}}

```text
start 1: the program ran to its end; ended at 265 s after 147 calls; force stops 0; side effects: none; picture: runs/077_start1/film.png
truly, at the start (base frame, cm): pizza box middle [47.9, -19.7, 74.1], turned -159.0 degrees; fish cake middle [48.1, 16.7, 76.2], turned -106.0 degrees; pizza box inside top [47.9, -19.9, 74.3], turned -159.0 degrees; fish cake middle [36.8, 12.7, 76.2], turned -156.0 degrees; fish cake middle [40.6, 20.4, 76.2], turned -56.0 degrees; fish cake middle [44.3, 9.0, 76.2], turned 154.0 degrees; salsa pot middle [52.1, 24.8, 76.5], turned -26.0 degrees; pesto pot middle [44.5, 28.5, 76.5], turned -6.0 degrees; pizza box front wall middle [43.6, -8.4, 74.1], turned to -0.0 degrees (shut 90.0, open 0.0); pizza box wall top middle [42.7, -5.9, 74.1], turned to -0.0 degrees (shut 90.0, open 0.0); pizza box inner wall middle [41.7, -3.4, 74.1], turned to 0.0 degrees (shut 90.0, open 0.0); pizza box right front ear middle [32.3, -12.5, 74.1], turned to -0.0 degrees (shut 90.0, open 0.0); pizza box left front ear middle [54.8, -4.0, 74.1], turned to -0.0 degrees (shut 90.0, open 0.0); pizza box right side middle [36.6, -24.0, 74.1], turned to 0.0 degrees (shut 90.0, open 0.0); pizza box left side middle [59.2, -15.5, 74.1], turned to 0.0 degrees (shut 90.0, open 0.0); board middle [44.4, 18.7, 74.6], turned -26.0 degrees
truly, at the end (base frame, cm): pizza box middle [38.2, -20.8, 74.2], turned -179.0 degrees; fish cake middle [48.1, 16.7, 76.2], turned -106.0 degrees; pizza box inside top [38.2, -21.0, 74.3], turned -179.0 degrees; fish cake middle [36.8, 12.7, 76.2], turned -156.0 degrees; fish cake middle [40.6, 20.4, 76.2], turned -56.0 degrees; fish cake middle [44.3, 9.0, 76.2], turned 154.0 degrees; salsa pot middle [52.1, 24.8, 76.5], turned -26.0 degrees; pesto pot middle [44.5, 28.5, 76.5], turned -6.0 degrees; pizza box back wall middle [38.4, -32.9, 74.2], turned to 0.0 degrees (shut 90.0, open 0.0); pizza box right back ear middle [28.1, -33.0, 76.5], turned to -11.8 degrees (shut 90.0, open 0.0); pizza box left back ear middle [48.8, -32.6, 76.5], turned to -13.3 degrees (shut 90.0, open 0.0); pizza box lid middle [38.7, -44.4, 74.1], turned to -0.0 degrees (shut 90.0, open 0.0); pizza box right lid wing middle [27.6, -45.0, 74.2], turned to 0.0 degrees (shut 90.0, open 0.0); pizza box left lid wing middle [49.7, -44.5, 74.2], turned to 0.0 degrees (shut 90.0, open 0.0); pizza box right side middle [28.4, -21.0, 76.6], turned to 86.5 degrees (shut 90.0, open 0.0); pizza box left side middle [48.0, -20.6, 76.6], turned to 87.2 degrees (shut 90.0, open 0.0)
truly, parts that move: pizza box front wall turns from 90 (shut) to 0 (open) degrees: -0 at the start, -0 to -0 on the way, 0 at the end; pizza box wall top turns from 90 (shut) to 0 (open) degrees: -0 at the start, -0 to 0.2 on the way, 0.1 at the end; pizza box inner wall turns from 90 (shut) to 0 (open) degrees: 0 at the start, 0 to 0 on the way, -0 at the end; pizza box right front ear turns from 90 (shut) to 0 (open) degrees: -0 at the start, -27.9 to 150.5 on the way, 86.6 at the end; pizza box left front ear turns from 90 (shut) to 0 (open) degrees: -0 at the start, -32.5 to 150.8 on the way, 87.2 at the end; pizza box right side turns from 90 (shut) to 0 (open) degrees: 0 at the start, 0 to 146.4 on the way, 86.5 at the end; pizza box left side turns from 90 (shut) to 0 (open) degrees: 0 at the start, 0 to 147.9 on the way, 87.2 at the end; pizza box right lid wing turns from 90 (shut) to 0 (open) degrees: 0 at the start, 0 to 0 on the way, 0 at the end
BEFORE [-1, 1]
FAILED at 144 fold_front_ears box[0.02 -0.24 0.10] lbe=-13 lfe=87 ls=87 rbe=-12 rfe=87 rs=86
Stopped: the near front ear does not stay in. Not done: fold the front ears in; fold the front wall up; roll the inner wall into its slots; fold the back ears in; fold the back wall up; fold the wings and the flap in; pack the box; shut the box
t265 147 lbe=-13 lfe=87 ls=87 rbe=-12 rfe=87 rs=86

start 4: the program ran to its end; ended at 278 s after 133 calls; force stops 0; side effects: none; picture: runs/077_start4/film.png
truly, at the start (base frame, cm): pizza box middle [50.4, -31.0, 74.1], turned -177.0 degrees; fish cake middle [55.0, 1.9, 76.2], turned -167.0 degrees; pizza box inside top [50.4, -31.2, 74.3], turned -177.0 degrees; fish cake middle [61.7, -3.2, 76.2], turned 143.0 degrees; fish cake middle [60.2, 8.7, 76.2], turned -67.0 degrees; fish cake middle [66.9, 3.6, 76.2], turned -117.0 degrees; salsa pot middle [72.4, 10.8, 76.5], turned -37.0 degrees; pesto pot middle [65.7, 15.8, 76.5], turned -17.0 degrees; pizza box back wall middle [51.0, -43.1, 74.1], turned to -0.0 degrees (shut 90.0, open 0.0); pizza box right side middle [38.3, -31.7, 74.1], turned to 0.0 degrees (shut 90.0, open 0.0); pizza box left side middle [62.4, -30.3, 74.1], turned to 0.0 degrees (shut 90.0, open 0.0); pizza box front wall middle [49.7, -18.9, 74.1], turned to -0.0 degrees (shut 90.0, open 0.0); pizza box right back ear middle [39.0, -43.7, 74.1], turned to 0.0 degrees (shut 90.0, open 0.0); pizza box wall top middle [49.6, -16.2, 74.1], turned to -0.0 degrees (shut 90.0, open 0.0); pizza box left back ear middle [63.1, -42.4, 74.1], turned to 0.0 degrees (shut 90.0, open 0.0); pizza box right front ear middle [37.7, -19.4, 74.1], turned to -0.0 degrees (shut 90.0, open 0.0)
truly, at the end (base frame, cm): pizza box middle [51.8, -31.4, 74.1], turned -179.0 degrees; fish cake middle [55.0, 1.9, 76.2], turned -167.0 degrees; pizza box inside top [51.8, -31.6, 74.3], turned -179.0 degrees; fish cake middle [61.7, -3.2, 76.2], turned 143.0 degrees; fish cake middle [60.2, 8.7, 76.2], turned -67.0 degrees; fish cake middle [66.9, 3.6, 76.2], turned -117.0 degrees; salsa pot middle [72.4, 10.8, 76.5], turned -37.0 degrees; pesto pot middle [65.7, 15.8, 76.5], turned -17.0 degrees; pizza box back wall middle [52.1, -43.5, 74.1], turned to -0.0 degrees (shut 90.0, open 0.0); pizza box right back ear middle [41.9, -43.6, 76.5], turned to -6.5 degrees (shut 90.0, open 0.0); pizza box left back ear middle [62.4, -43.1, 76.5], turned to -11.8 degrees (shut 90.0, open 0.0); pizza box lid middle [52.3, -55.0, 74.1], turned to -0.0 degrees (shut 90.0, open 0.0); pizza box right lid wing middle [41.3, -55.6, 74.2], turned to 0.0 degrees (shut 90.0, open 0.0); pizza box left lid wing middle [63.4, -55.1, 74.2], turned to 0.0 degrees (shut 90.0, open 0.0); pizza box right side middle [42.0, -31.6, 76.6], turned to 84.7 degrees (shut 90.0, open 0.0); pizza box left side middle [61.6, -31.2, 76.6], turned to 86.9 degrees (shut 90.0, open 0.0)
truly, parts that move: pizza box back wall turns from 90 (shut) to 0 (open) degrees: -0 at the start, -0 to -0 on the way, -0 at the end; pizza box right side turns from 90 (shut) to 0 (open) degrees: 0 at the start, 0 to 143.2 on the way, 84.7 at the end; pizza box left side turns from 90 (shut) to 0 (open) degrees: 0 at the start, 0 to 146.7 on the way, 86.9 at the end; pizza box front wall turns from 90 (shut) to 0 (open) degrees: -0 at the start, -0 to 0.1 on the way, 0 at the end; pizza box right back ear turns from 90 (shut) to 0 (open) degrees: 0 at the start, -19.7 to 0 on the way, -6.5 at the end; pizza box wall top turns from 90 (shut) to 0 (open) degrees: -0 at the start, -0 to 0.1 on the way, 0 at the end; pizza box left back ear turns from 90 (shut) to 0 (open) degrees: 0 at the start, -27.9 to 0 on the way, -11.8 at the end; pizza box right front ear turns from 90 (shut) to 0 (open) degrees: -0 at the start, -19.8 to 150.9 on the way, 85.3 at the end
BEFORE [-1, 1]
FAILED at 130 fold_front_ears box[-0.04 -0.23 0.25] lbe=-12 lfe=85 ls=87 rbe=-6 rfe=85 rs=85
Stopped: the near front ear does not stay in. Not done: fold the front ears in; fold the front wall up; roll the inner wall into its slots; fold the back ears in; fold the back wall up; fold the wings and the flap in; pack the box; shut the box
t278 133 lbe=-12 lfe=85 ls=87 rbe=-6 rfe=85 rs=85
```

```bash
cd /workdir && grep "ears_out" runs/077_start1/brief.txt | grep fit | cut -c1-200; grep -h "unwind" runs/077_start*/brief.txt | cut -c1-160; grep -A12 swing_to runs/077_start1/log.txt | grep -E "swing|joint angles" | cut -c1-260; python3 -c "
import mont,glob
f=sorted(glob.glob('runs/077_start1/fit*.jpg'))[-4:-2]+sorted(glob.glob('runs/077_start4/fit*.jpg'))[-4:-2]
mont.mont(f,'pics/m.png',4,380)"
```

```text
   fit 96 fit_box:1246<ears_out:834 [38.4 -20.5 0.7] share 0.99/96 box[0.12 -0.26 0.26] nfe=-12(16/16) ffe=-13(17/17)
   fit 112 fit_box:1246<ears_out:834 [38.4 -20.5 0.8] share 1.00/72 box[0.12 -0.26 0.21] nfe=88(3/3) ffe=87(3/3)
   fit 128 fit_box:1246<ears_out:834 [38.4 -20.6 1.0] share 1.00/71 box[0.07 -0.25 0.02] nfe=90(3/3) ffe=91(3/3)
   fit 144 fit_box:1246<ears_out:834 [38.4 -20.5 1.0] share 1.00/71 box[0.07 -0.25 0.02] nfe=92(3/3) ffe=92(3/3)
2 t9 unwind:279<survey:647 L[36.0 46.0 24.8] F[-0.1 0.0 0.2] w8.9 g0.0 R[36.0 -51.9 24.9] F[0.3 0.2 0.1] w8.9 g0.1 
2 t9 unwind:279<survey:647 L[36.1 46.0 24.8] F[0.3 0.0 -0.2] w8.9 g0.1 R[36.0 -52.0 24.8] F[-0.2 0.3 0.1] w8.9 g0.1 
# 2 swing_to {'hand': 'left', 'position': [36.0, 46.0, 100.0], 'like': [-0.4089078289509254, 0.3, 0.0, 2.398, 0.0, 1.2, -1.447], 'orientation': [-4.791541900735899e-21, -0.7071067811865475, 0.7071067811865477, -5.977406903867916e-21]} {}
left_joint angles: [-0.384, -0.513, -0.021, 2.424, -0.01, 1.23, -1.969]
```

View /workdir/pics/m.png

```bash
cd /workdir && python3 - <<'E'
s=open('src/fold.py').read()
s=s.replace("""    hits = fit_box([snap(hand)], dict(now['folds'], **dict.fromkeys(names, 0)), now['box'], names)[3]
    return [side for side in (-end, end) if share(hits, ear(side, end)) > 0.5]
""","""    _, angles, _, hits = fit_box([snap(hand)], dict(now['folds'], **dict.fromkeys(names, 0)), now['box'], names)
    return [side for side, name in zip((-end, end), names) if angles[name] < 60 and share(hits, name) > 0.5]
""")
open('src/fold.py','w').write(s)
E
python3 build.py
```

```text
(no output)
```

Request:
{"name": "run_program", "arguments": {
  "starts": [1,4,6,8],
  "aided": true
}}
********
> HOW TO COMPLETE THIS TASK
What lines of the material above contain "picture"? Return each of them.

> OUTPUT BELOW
start 1: the program ran to its end; ended at 265 s after 147 calls; force stops 0; side effects: none; picture: runs/077_start1/film.png
start 4: the program ran to its end; ended at 278 s after 133 calls; force stops 0; side effects: none; picture: runs/077_start4/film.png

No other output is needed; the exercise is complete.